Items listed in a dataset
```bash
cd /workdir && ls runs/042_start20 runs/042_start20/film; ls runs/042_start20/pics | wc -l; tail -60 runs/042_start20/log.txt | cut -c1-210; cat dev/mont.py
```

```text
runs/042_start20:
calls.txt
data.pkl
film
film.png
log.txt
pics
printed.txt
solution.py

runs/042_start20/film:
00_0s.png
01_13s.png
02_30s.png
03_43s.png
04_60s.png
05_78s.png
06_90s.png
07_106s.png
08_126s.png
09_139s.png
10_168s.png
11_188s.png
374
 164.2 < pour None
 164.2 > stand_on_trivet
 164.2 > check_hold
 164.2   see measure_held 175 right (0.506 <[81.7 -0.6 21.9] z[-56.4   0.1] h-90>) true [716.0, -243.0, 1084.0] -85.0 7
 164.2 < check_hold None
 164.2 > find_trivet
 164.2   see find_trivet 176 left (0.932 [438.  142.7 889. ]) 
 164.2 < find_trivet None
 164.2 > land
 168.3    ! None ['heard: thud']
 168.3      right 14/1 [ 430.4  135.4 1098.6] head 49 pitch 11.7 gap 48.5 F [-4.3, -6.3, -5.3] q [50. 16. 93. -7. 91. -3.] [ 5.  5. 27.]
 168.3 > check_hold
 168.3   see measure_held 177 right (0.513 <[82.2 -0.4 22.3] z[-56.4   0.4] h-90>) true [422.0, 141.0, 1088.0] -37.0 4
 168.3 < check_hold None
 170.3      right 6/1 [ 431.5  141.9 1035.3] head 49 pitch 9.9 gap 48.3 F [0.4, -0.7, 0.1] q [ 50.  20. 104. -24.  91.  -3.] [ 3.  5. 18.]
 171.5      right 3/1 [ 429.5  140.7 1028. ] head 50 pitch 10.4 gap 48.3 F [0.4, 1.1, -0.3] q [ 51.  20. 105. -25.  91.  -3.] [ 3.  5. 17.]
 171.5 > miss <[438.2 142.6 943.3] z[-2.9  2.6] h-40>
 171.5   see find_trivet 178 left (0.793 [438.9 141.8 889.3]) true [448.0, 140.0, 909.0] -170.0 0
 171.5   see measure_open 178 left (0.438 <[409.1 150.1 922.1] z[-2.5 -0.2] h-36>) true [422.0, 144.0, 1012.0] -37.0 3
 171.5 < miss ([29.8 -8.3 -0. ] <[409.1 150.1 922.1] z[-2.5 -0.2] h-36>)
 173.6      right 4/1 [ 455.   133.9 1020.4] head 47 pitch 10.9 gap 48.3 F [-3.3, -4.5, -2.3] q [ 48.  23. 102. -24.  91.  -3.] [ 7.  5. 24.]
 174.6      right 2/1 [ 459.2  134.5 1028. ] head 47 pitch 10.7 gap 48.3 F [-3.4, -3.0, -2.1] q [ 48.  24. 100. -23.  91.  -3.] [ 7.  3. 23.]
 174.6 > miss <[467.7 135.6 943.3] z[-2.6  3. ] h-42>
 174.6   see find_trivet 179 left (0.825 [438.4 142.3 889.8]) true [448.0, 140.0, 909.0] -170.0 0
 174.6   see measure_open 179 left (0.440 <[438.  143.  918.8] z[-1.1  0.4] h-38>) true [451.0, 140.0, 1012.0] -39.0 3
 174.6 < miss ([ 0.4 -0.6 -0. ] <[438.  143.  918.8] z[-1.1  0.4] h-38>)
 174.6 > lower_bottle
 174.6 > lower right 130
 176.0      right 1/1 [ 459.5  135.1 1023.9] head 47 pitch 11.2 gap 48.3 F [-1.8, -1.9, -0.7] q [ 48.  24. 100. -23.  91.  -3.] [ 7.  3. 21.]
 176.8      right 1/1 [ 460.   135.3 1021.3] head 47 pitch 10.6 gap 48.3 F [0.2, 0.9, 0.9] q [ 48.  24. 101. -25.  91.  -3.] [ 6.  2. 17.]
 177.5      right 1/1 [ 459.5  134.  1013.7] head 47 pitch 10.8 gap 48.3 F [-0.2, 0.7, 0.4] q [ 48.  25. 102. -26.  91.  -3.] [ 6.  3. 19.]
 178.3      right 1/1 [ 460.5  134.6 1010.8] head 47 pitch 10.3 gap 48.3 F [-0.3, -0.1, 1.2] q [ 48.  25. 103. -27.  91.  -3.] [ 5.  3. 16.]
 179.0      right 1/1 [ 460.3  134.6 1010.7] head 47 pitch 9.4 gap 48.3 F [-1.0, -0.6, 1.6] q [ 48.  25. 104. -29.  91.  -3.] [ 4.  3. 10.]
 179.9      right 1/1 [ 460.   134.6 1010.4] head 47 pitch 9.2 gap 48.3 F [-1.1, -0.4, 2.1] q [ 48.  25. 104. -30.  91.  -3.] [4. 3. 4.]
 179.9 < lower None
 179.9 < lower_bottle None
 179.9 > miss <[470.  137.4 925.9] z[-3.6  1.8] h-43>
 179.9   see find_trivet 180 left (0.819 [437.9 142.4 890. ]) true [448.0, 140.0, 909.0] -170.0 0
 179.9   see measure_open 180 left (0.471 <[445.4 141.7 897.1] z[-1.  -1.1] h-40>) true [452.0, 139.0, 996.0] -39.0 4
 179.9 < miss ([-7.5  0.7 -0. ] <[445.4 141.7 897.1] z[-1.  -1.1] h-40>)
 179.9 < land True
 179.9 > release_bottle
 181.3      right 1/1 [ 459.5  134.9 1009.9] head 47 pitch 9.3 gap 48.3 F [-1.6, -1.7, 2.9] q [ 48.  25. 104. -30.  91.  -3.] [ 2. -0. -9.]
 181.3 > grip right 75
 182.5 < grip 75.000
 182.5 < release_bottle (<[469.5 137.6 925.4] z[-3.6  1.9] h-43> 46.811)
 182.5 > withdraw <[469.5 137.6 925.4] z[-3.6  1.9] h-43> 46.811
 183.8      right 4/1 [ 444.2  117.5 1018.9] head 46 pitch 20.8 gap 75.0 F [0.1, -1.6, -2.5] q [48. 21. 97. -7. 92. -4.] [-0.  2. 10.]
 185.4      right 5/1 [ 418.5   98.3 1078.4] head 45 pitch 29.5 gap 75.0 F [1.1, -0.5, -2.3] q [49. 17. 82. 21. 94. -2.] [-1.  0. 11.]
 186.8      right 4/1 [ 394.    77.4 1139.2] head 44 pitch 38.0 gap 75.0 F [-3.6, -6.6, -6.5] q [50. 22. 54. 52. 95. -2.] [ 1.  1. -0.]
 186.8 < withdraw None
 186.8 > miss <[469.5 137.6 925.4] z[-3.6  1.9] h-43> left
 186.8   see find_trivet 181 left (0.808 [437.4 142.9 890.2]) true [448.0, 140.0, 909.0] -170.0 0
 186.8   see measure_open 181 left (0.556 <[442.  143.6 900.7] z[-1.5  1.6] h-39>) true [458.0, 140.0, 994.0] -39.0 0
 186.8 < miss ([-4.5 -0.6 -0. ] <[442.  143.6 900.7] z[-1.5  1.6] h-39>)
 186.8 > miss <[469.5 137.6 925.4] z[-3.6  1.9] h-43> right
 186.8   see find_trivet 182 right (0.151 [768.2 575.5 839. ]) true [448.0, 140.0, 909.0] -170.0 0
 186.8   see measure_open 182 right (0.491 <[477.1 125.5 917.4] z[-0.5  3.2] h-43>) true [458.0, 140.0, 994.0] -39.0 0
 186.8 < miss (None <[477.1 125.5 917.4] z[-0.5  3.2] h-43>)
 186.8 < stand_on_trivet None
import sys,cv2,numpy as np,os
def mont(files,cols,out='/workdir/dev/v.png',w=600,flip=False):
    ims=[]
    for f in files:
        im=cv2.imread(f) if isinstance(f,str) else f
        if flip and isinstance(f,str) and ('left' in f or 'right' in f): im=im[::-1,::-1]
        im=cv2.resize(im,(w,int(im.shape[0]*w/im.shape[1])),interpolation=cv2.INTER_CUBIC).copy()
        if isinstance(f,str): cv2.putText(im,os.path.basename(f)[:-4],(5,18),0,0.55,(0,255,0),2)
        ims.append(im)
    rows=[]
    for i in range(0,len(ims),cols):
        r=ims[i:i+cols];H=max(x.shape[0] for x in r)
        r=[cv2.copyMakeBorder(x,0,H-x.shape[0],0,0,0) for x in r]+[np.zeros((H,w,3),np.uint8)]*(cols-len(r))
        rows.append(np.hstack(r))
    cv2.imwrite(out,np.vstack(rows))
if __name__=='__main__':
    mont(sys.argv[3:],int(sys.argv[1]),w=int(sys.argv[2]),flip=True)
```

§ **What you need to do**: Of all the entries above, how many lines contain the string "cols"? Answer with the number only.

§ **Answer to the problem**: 4